Announcing
PhD in Second Language Studies Dissertation Defense
Wei-Li Hsu
Constructs of L2 Chinese Reading
and the Influence of Language Background
Chair: Thom Hudson
12 October 2016, 9:00–10:30 a.m.
Moore Hall, Room 155A
Extensive research has been conducted on the relationships of Chinese-character recognition to reading development; strategic competence to reading comprehension; and home linguistic exposure to heritage language acquisition. However, studies of these relationships have been marked by widely divergent theoretical underpinnings, and their results are not directly comparable. The current study adopts a cognitive and component perspective on reading, and uses structural equation modeling (SEM) to examine character-recognition skills, reading-comprehension skills, strategy use, and language background. Among these four factors, character-recognition skills are held to represent lower-level reading processing; reading comprehension and strategy-use represent higher-level processing; and language background is operationalized as a source of background knowledge.

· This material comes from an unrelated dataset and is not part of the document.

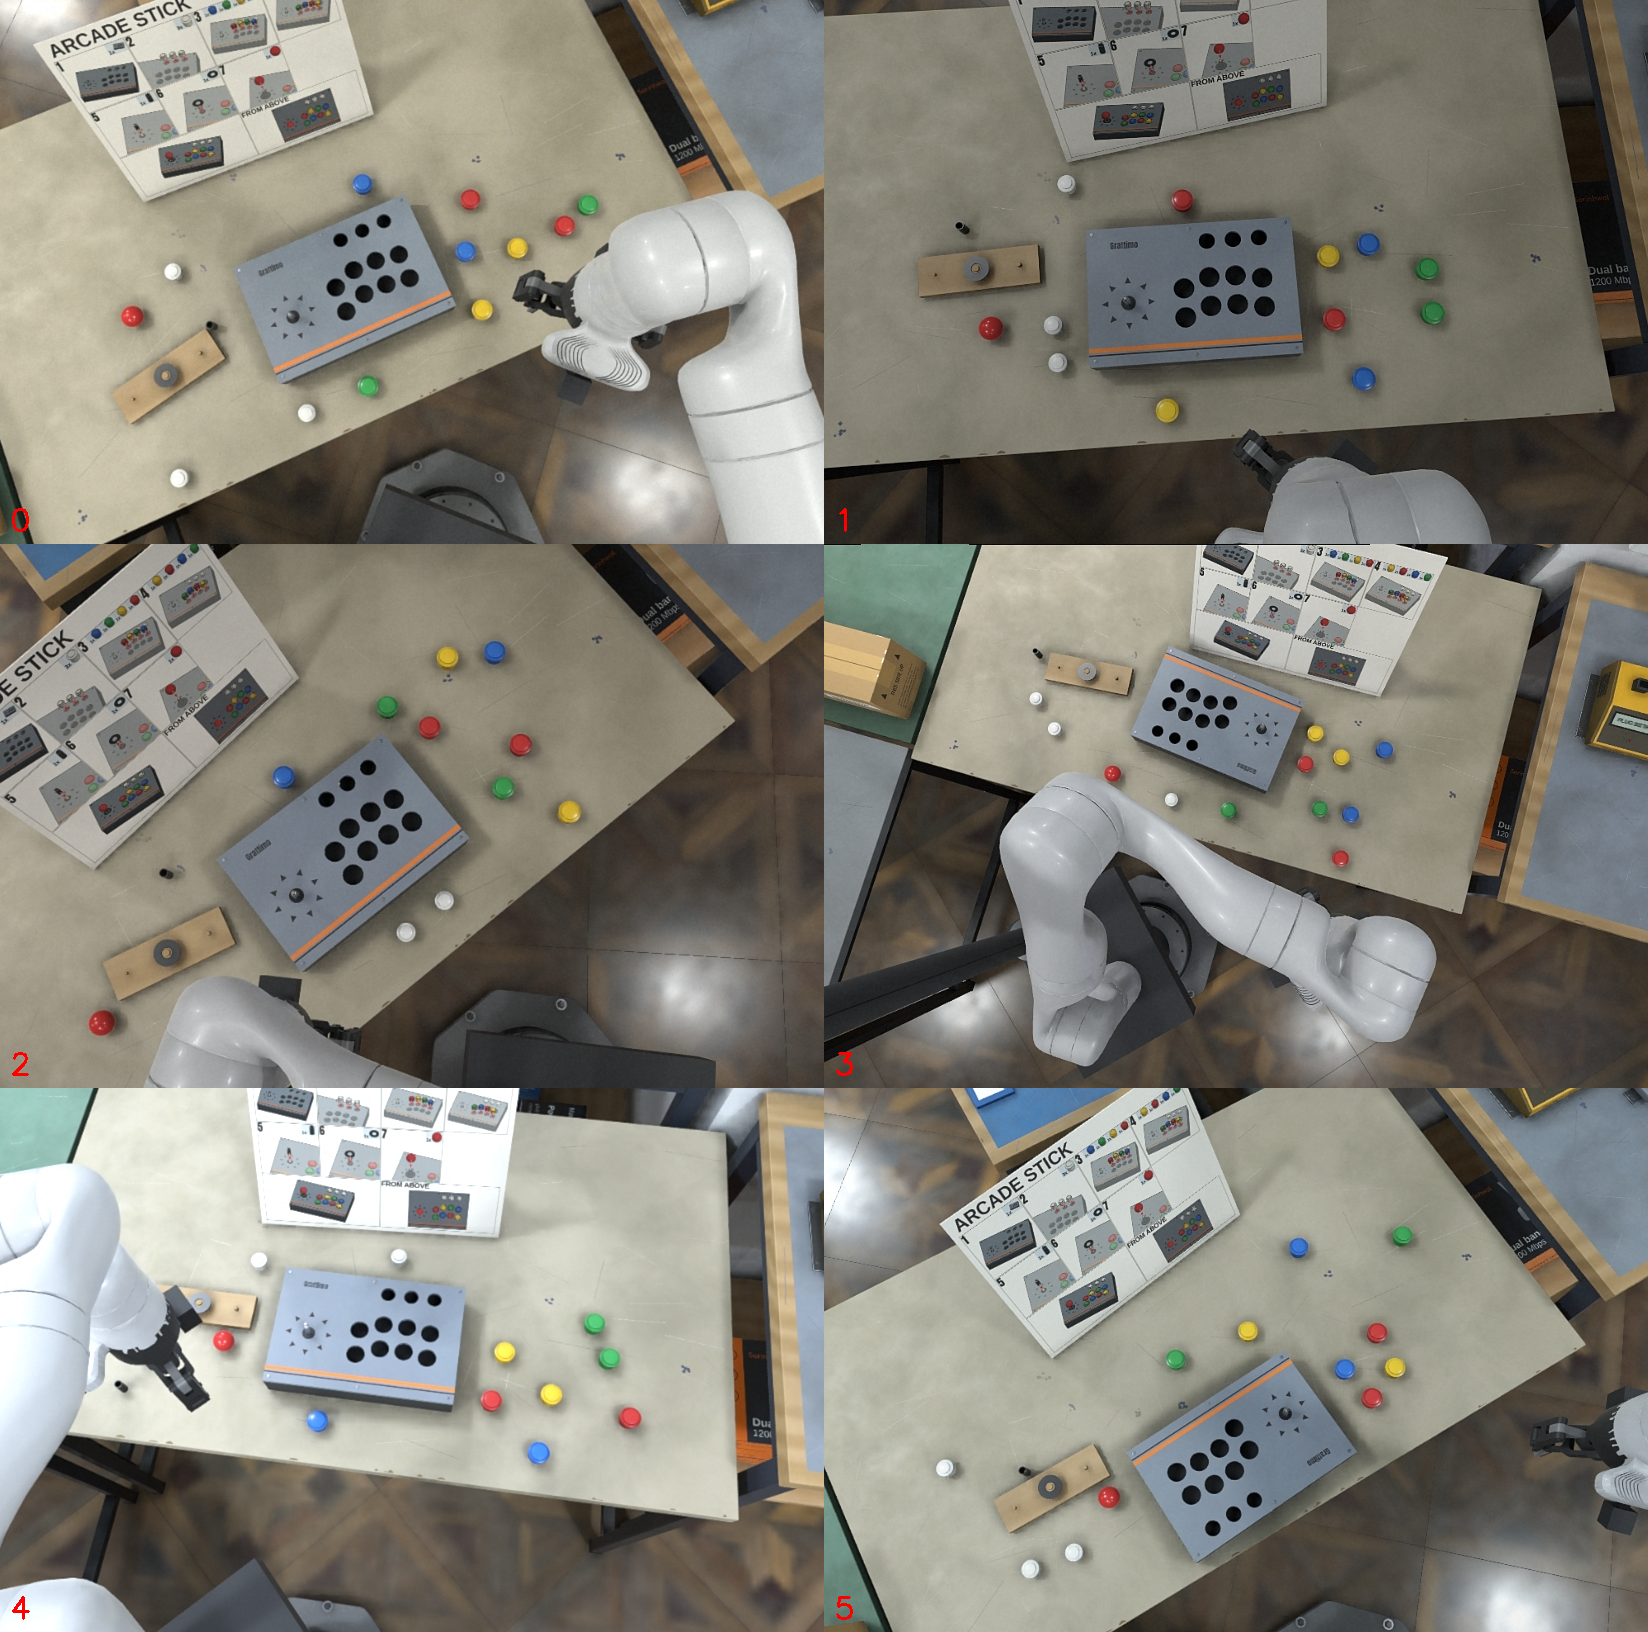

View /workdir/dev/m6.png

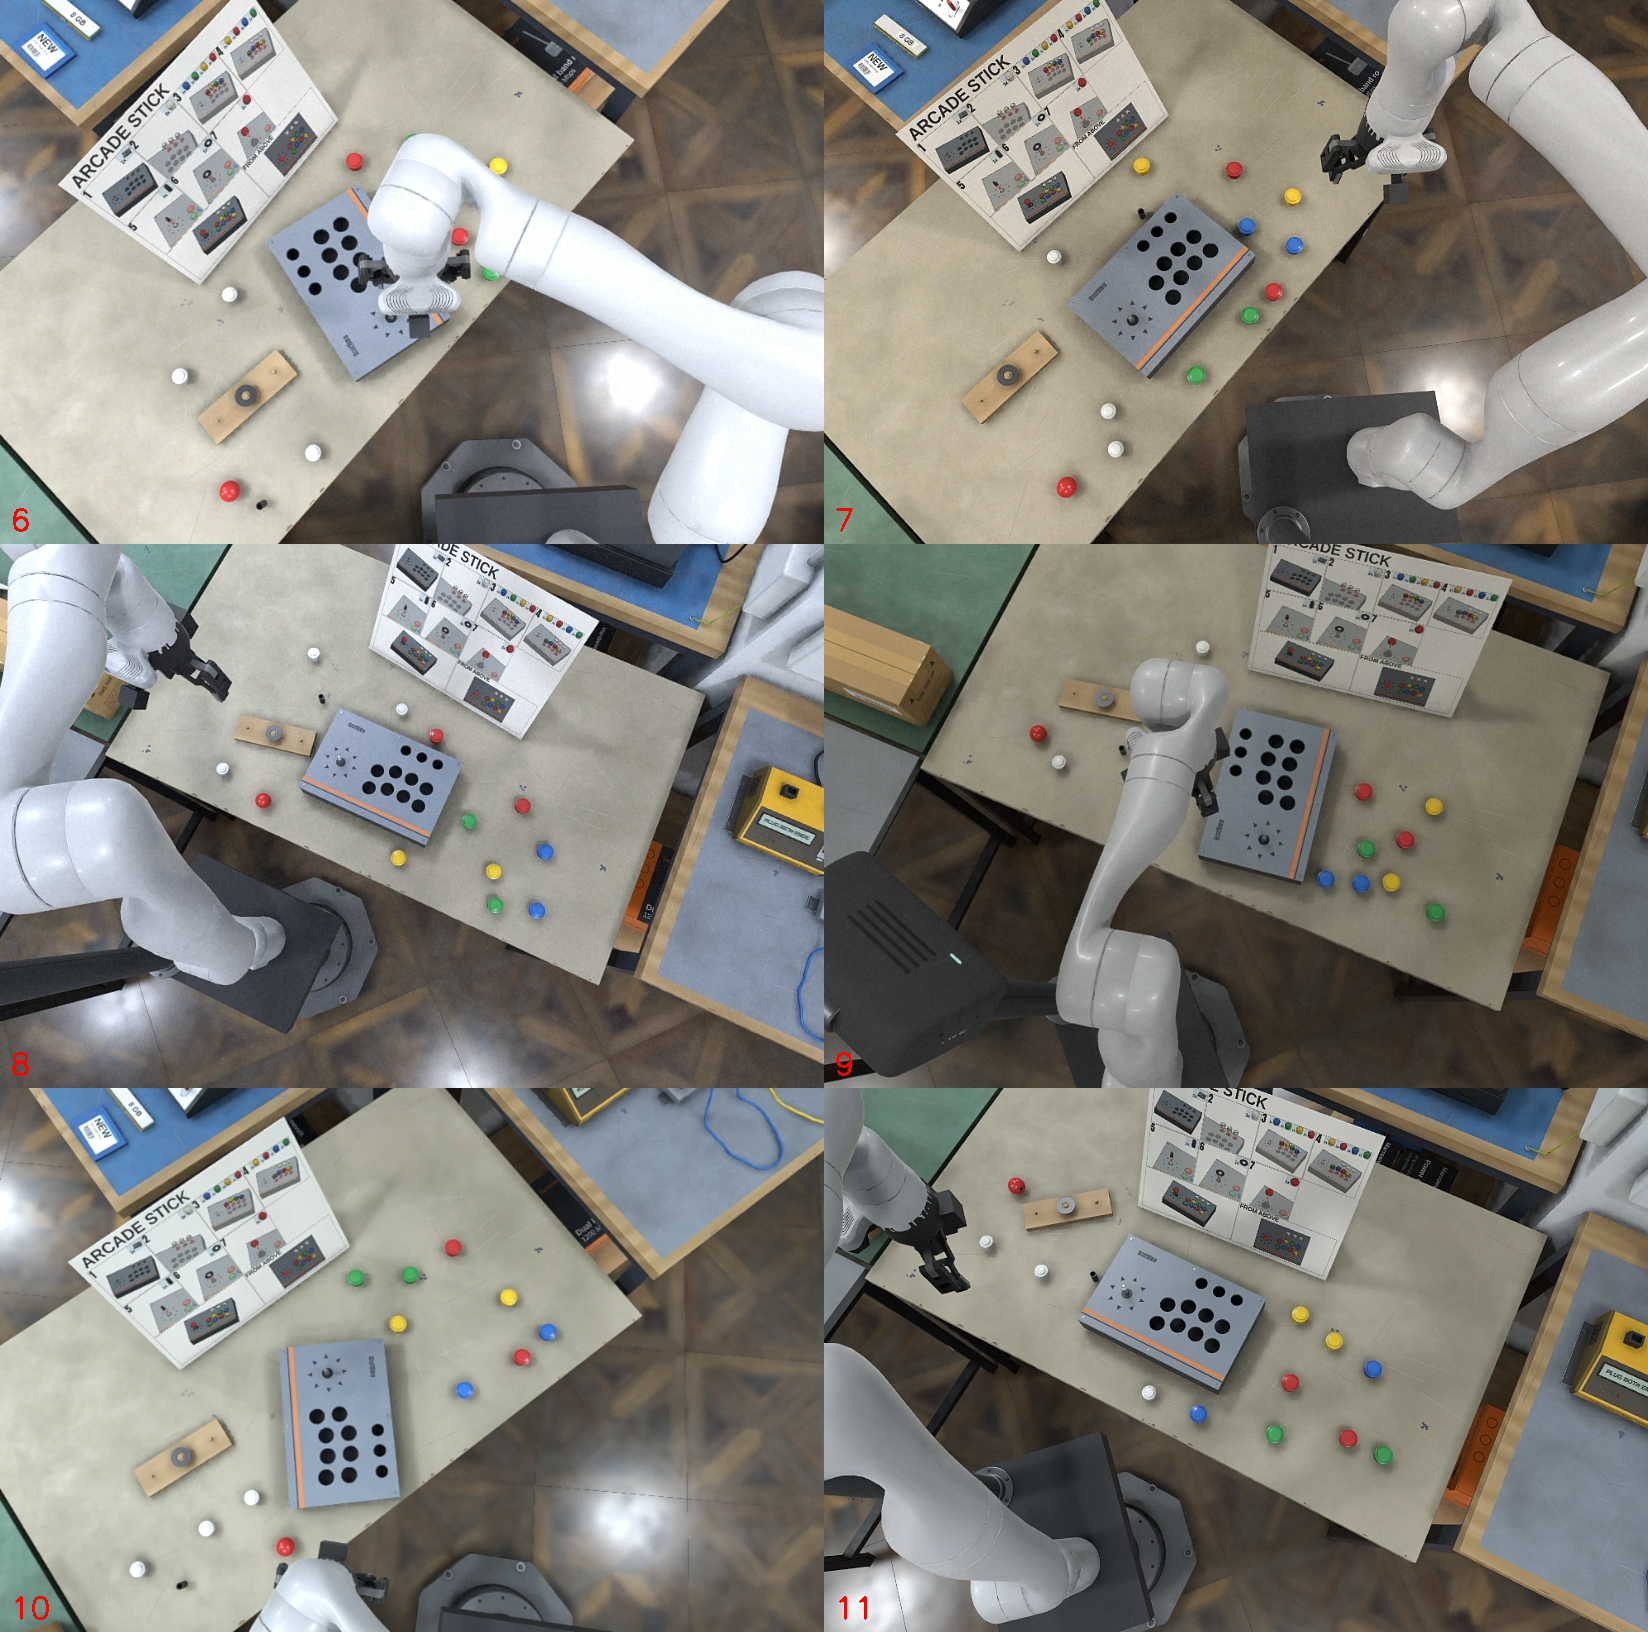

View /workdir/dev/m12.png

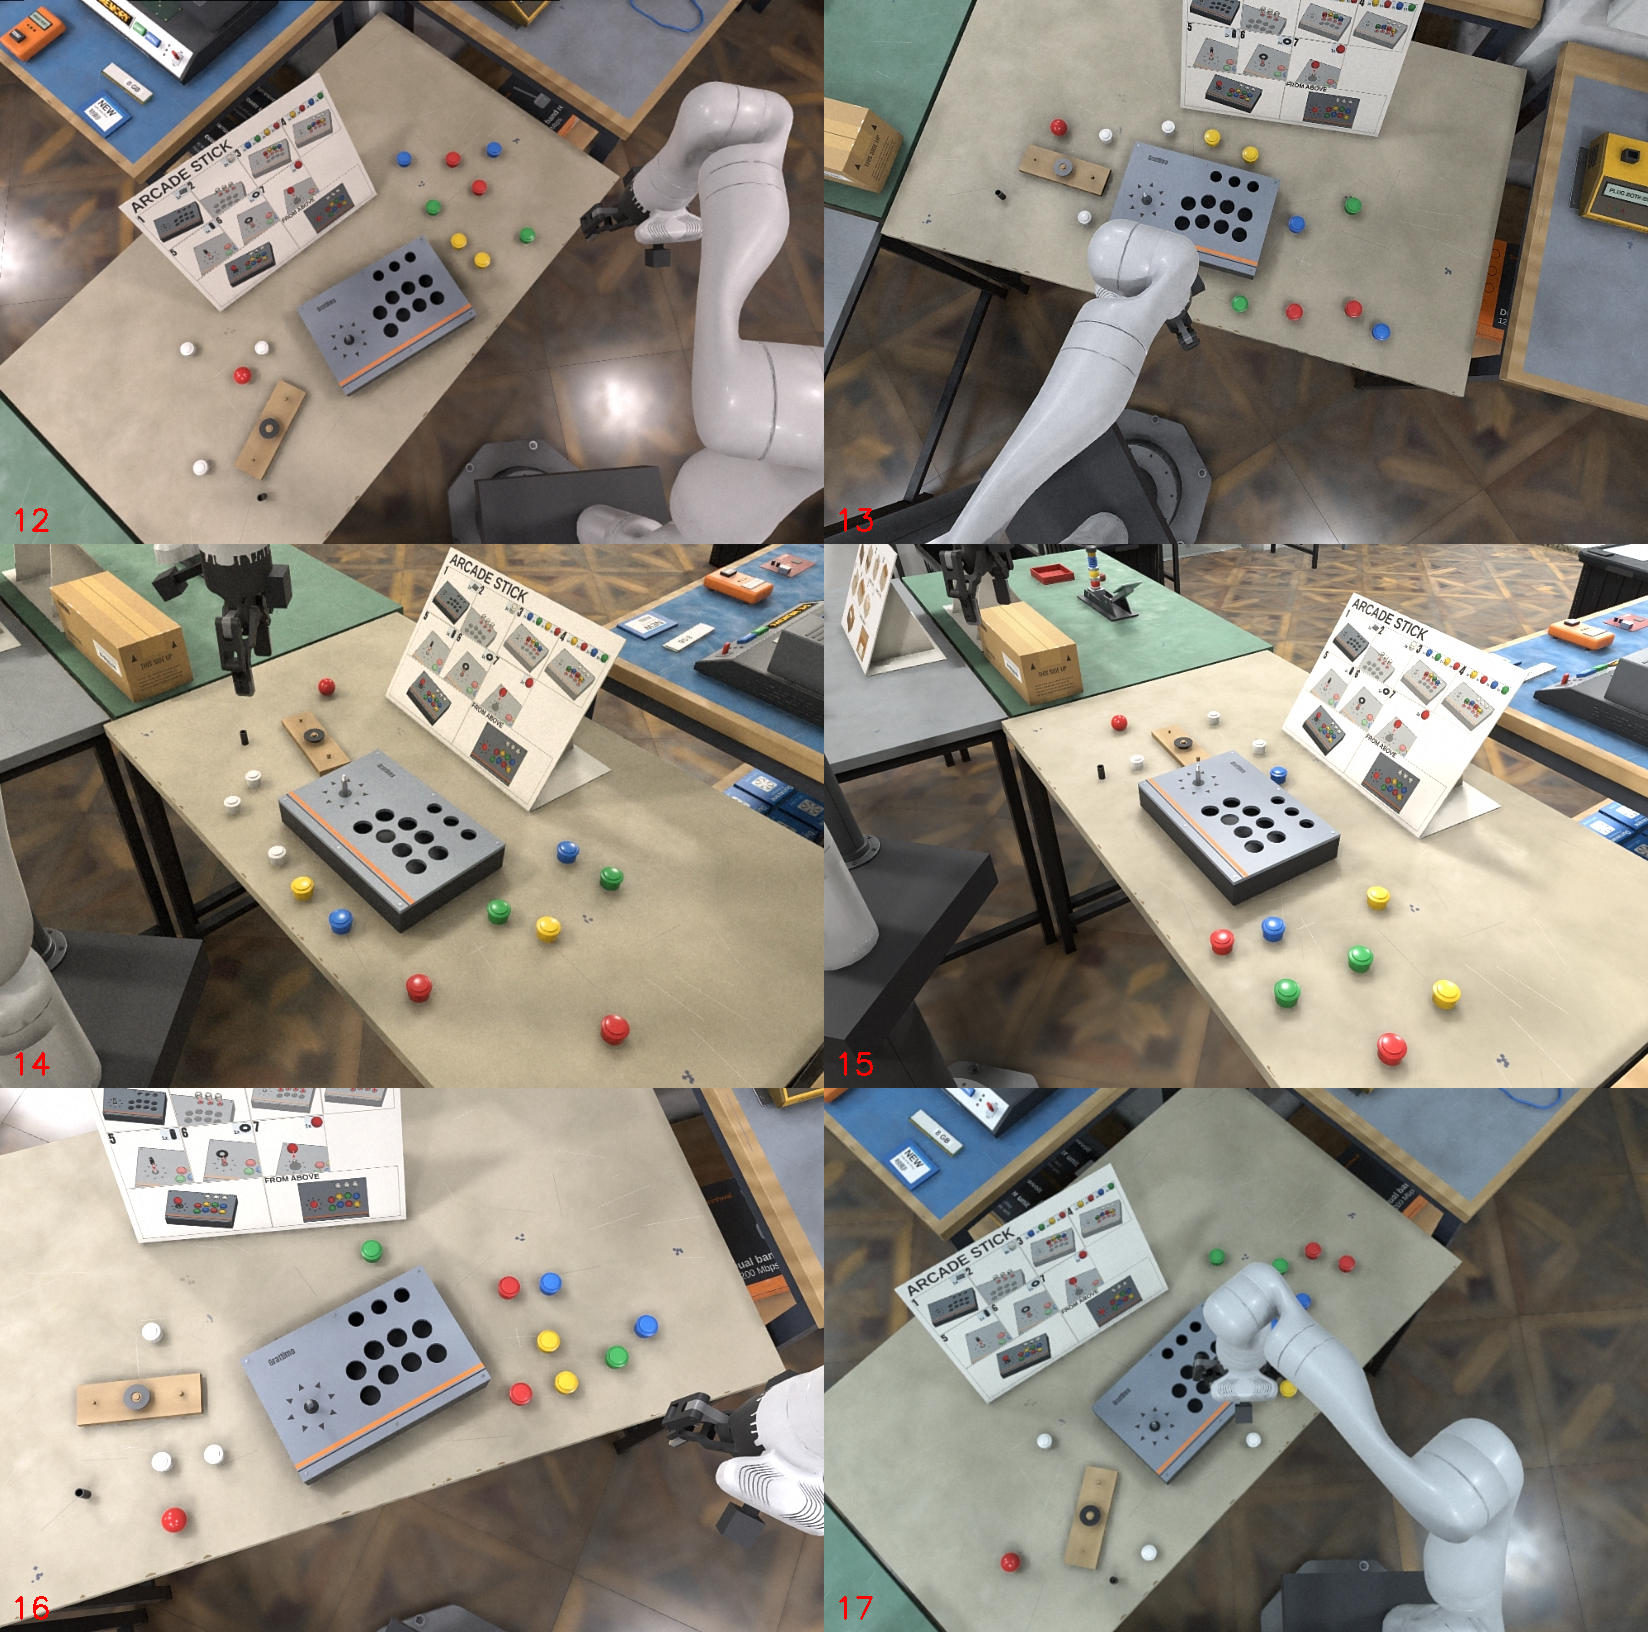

The present study’s 85 participants were divided into four groups representing four language backgrounds: Singaporean Chinese foreign language learners (Singaporean CFLLs) (n = 14), other Chinese foreign language learners (Other CFLLs) (n = 19), Mandarin-speaking heritage language learners (Man-HLLs) (n = 38), and Cantonese-speaking heritage language learners (Can-HLLs) (n = 14). A package of eight instruments was administered via an online platform, and included a language-background survey, a multiple-choice grammar subtest, a fill-in-the-blank cloze subtest, a multiple-choice passage-comprehension subtest, a strategy-use survey, an ortho-phonological subtest, an ortho-semantic subtest, and a morpheme-discrimination subtest. The language-background survey was designed to gain a clear understanding of the participants’ language backgrounds; the grammar, cloze, and passage-comprehension subtests, to investigate their reading-comprehension ability; the strategy-use survey, to capture the participants’ perceived use of six strategy types; and the ortho-phonological, ortho-semantic, and morpheme subtests, to examine their character-recognition ability.
Prior to examining common constructs of L2 Chinese reading across the participants’ four language backgrounds, three profile analyses were conducted to examine the extent of language-background effects on reading comprehension, character-recognition, and strategy use. The results suggested that language background had a stronger effect on reading-comprehension ability (p = 0.001, partial2 = 0.18), than on character-recognition ability (p > 0.05, partial 2 = 0.09) or on strategy use (p > 0.05, partial2 = 0.05).
Next, a hypothesized SEM model was examined and modified. All parameter estimates in the revised SEM model were statistically significant at p < 0.05, and the 12 variables explained 99% of the variance in reading-comprehension ability. The structural model of the revised SEM model indicated that character recognition had a strong and direct effect on reading comprehension (r = 0.99); cognitive-strategy use had a medium and direct effect on reading comprehension (r = 0.21); and metacognitive-strategy use had no direct influence on reading comprehension, but yielded a strong and direct influence on cognitive-strategy use (r = 0.71), supporting the notion that metacognitive strategies exert an executive function over cognitive ones. However, monitoring – a type of metacognitive strategy – directly and negatively influenced character-recognition (r = -0.34). These paths suggest that the participants constantly monitored their character-level processes, and that when they encountered unfamiliar characters, monitoring strategies activated other metacognitive strategies to regulate cognitive strategies, which in turn facilitated comprehension processes to compensate for the interrupted character-recognition processes.
The results have practical implications for Chinese language learning and second language acquisition (SLA) more generally, and examining L2 Chinese reading with SLA theories.